Let's All Get Together Now

Process Management

The more things change, the more they stay the same. Consider this: “I propose to explore, what is to me a most vital subject, the industry problems in terms of the converter/buyer relationship. Today the flexographic industry finds itself in a very unusual position. The converter is caught in the crossfire of rising costs, decreasing prices, increasing volume, and decreasing profits. What factors contributed to plunging the industry into this economic quicksand? The reasons heard vary from the cry that the competition is too tough to the mournful wail that the buyers are unreasonable, etc.”

These words were delivered at a luncheon meeting by C. Wayne Barlow, buyer for Sears, and published in the Report of the Proceedings of the First Annual Meeting and Technical Forum, Flexographic Technical Assn., Feb. 5–6, 1959, Hotel Biltmore, New York.

Barlow went on to berate both converters and buyers for not working closely together to form mutually effective partnerships, and even after all these years these comments still hit home. So, how do we work together, for what purposes, and are our efforts adding value?

We communicate and run our businesses through meetings, and there are innumerable courses and instructions on how to conduct a meeting in terms of preparation, group dynamics, meeting control skills, and post-meeting activities. Assuming these skills are in place, a simple, proven framework can be applied for effective supplier-customer meetings, that are process and data driven.

This meeting would be directed by the consumer products company. The goals are specified and understood, and where possible, reduced to numeric targets and specific milestones.

A consumer products company may be concerned about low compliance to a corporate color standard. Participants in these meetings, in addition to the converter, might be ink, graphics, and substrate vendors.
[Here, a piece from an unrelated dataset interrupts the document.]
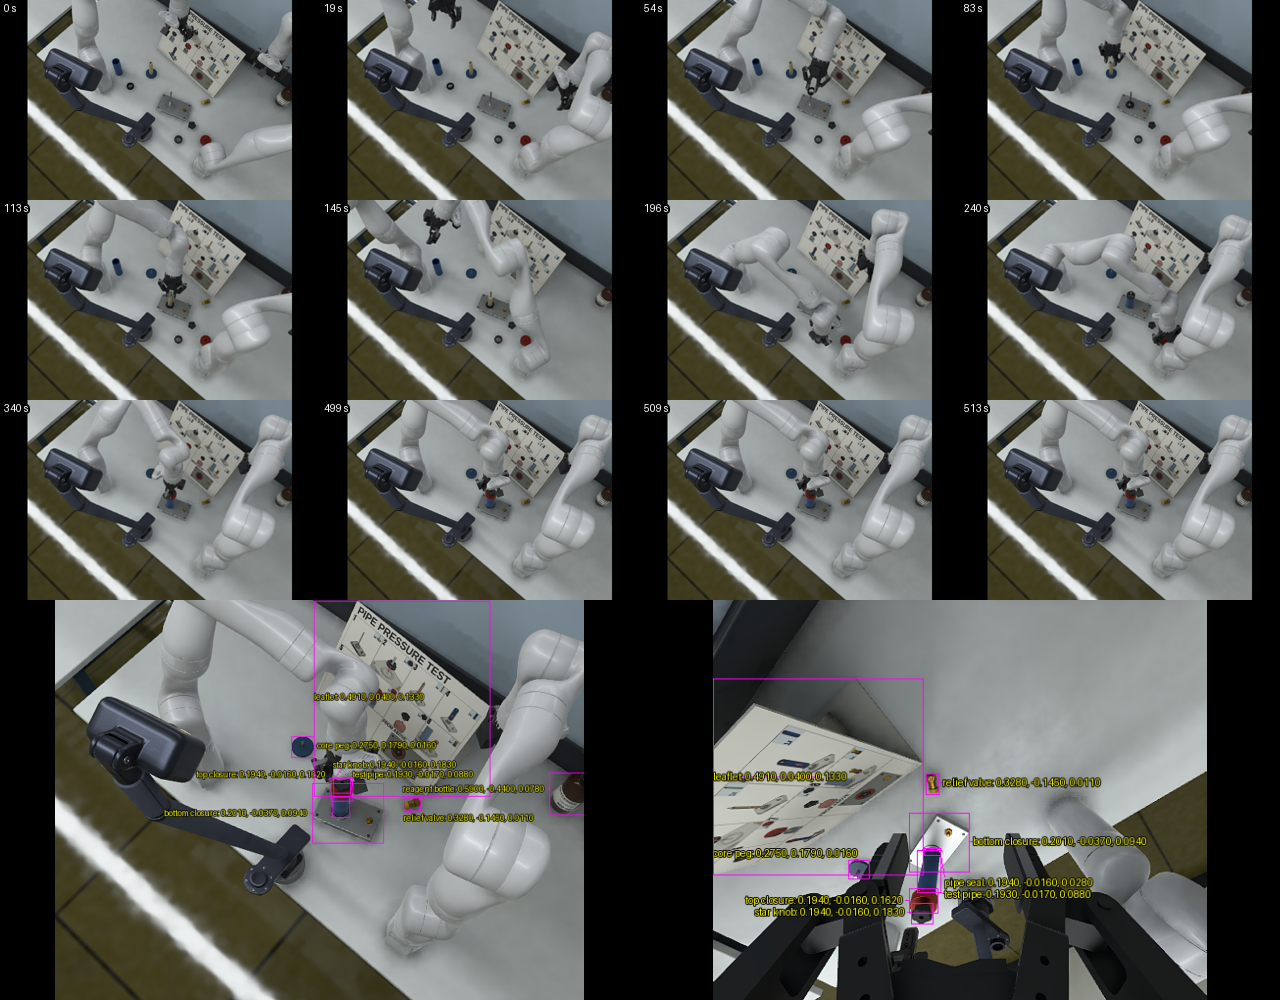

This is the critical meeting in that it directs all of the succeeding activities and is repeated at a frequency that keeps the initiative on schedule. It can be broken down into four broad categories:

  1. Team Activities and Implementation
    Various companies, having attended the management meeting, now would be required to work together in support of goals laid out by the consumer products company. This means time and resources have to be allocated and responsibilities defined.
  2. Project Management
    Projects are assigned to achieve goals laid down at the meeting. For color compliance, a project might include evaluation of measurement devices and establishment of standards.
  3. Performance Measures
    Performance measures tell us whether the projects are moving the system toward the stated goal. In the realm of color reporting, a measure could include the tracking of the rate of improvement of conformance to a standard.
  4. Corrective Actions
    A procedure must be in place to track nonconformances that detract from the overall goals and to fix these problems permanently. Obviously, there are many ways of managing a converter/consumer company relationship. For the best results, it would seem to make sense to have an agreed framework to help navigate the major issues at the management level and that the activities generated actually are adding value.
Value can be expressed as the ratio of benefits to price, or alternatively, value is equal to quality received per expectations. The next two columns will explore a value matrix and show how metrics can be assigned to measure the performance of products and services delivered.

David Argent has 30+ years of experience in the converting industry. He specializes in process analysis and improvement with particular emphasis on ink and coating design and performance. Contact him at 636/391-8180; djvargent@sbcglobal.net.

To read more of David Argent's Process Management columns, visit our Process Management Archives.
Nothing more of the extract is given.